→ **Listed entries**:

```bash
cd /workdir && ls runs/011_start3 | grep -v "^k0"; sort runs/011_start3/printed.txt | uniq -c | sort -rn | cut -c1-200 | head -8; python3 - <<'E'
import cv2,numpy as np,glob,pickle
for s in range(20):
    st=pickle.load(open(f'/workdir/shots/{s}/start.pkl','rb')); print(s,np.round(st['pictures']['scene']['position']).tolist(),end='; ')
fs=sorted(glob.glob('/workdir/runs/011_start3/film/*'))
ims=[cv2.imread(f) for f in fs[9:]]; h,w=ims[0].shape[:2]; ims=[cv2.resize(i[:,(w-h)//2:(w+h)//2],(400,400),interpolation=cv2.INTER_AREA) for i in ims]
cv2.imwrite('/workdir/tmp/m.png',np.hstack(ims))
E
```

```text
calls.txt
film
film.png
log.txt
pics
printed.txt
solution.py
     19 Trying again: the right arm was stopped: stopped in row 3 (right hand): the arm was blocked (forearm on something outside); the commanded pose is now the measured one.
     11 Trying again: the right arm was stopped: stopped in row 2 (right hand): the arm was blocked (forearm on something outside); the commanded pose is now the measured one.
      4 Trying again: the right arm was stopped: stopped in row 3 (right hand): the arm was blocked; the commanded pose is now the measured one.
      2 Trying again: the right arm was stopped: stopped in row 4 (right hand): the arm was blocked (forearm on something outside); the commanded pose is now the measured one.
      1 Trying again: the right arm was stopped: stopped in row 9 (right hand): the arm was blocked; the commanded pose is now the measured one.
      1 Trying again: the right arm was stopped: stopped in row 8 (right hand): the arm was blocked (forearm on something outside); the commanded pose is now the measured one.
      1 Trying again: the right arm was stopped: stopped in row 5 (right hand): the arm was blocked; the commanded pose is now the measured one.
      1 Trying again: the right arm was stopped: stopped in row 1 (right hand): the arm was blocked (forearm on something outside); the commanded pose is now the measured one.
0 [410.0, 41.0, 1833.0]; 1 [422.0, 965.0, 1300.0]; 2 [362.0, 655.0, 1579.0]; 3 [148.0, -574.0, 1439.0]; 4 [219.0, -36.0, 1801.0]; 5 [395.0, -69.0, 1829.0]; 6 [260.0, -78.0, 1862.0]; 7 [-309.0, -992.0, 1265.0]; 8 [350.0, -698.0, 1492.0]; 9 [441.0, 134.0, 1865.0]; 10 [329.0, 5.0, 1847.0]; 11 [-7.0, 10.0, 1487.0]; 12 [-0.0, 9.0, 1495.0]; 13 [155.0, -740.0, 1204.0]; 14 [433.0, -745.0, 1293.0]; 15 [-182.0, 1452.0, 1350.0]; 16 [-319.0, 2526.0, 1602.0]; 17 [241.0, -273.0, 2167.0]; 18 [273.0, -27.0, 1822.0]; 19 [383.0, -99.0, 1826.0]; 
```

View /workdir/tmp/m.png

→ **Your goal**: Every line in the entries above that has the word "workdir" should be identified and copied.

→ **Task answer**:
cd /workdir && ls runs/011_start3 | grep -v "^k0"; sort runs/011_start3/printed.txt | uniq -c | sort -rn | cut -c1-200 | head -8; python3 - <<'E'
    st=pickle.load(open(f'/workdir/shots/{s}/start.pkl','rb')); print(s,np.round(st['pictures']['scene']['position']).tolist(),end='; ')
fs=sorted(glob.glob('/workdir/runs/011_start3/film/*'))
cv2.imwrite('/workdir/tmp/m.png',np.hstack(ims))
View /workdir/tmp/m.png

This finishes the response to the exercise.